Wednesday, December 19, 2012

Faith: Principle of Power

Reading:   Lectures on Faith: Lecture First

The lectures on Faith were classes of instruction given "... On the Doctrine of the Church of Jesus Christ of Latter-day Saints, originally delivered before a Class of the Elders, in Kirtland, Ohio."

I will place that little intro at the beginning of each of the next seven blogs pertaining to the seven lectures on faith.  In the first of these lectures, the brethren pound in the fact that nothing can progress without faith; every action is a work in faith.  Basically, from the simplest task, waking up in the morning and walking to the bathroom, to the grandest of actions, moving a mountain, faith is the power that makes things happen.

Yes, waking up and walking to the bathroom is an automatic action that takes little thought but it takes little thought because we do it all the time - we inherently have faith that our legs will work and our mind will guide us accordingly.  Break down your day, your normal practices, and try to isolate an action that does not take habitual faith to achieve. We do something ten times, a hundred times, thousands of times and yet each action started somewhere with an act of faith, muscle memory forms and the once impossible task is done habitually, easily, without any reflection on faith.  Moving mountains can be as easy if we, like the brother of Jared, practice our faith and doubt not the power of God.

LECTURE FIRST (Paragraph 24)

24. Faith, then, is the first great governing principle which has power, dominion, and authority over all things; by it they exist, by it they are upheld, by it they are changed, or by it they remain, agreeable to the will of God. Without it there is no power, and without power there could be no creation nor existence! 
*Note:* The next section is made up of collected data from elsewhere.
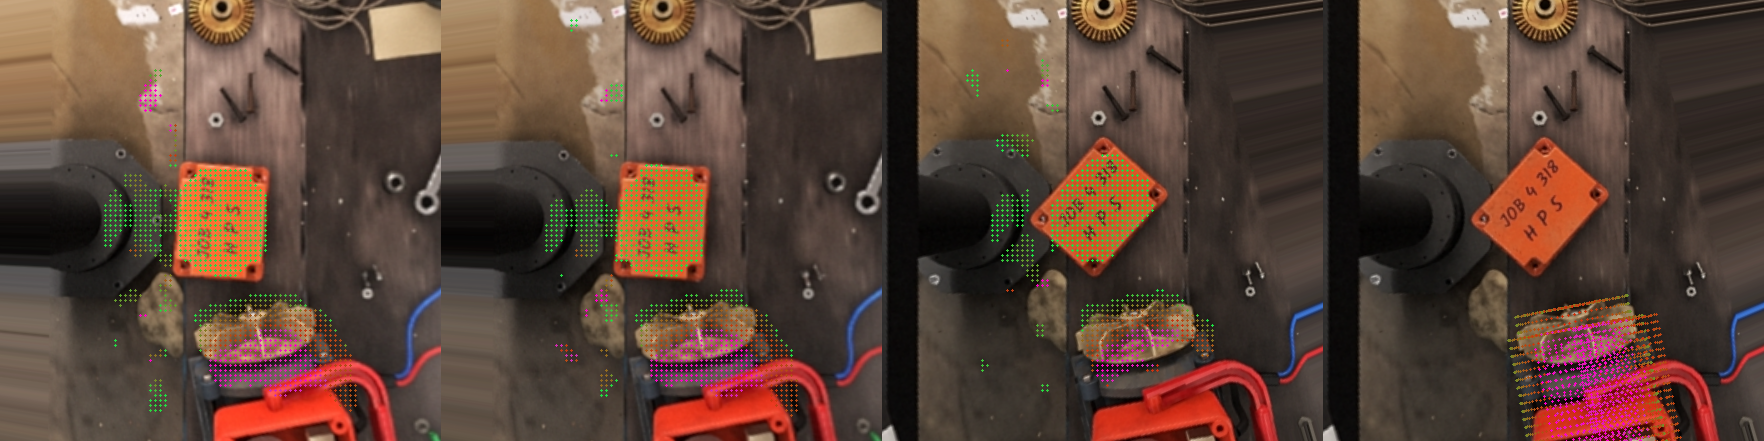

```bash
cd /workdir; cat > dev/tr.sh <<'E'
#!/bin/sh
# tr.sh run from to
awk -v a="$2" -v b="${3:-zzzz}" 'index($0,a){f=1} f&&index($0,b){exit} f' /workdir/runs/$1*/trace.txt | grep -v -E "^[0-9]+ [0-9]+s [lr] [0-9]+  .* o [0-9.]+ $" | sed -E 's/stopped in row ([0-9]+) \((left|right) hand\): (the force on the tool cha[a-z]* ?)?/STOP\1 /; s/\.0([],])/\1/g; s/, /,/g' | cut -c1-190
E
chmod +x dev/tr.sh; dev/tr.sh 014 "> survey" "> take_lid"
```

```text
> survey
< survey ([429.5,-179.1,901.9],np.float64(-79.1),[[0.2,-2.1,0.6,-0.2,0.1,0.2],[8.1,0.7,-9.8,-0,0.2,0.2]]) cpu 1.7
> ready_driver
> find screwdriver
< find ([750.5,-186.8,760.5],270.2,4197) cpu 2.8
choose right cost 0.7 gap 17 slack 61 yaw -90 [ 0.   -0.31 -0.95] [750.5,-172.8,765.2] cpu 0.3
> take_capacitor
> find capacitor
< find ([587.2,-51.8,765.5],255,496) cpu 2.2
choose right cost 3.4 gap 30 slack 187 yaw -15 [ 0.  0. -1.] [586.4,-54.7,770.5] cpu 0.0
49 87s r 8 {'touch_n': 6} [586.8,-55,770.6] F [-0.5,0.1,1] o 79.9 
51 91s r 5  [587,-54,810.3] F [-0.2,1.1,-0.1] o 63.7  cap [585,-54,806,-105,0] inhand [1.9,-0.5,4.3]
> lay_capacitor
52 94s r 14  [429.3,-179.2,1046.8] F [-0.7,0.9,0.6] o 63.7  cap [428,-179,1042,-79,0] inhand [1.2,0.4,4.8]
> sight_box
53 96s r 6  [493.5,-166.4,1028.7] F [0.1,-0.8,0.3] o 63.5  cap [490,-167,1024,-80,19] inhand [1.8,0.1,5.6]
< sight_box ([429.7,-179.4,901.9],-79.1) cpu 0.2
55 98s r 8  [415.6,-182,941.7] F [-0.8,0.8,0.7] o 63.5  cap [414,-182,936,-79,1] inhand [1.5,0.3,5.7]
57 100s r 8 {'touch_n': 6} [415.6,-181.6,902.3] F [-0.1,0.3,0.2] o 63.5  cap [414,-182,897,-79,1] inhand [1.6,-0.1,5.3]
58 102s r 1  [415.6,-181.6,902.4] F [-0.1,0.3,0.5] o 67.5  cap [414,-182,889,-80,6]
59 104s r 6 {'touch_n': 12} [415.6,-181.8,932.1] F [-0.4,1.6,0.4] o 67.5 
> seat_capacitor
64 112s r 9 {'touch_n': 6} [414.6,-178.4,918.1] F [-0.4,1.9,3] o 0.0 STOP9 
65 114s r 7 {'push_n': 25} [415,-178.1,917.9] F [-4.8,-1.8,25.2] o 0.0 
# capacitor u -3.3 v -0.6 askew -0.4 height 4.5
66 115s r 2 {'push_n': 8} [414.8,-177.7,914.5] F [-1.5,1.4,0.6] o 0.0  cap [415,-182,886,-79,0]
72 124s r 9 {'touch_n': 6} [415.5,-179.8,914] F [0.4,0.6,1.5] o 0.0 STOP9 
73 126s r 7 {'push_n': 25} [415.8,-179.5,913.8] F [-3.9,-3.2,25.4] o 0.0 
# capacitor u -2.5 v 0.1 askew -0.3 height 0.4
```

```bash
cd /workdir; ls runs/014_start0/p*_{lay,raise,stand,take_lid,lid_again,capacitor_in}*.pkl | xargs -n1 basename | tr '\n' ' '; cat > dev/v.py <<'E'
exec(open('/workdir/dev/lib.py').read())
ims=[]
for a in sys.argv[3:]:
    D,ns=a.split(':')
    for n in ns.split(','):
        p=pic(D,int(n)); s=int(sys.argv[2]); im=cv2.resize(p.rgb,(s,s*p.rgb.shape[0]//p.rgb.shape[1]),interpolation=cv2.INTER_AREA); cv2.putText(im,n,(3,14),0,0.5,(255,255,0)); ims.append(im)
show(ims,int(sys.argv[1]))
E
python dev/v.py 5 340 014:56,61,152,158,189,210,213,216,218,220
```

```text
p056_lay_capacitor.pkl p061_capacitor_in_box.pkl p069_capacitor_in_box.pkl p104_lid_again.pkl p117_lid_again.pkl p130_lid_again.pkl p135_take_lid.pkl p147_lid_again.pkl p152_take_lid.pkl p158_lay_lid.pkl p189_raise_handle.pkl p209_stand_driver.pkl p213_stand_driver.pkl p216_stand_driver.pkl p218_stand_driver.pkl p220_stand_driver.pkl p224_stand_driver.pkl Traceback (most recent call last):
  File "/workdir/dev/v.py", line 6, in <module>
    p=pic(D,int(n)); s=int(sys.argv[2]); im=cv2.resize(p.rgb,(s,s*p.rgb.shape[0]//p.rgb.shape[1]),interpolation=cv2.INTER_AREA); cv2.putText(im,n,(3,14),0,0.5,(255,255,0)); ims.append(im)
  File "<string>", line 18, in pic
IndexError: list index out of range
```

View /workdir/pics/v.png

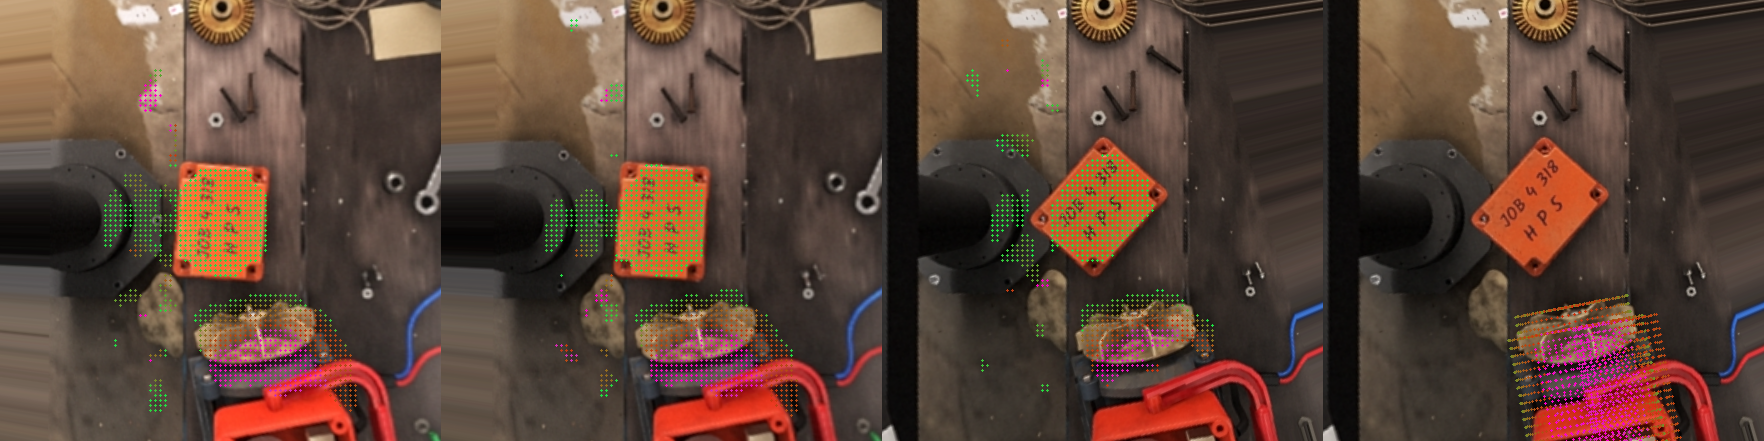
Practicing faith isn't easy, I mean I don't believe I can jump right into moving a mountain (see...already I'm showing a lack of faith?  If I believe in God, why could I not move a mountain right now, hmmmm), anyway I need to start being more aware of all the aspects of faith at work in my life and then build from there.  I do have faith but tend to stretch my own abilities, abilities I now understand to have earned through faith, before asking humbly for help.

Acknowledging all actions as acts of faith, as power gained through faithful exertion and practice, I do believe I will gain a stronger testimony of our Savior and gain a personal witness of my potential as a celestial being.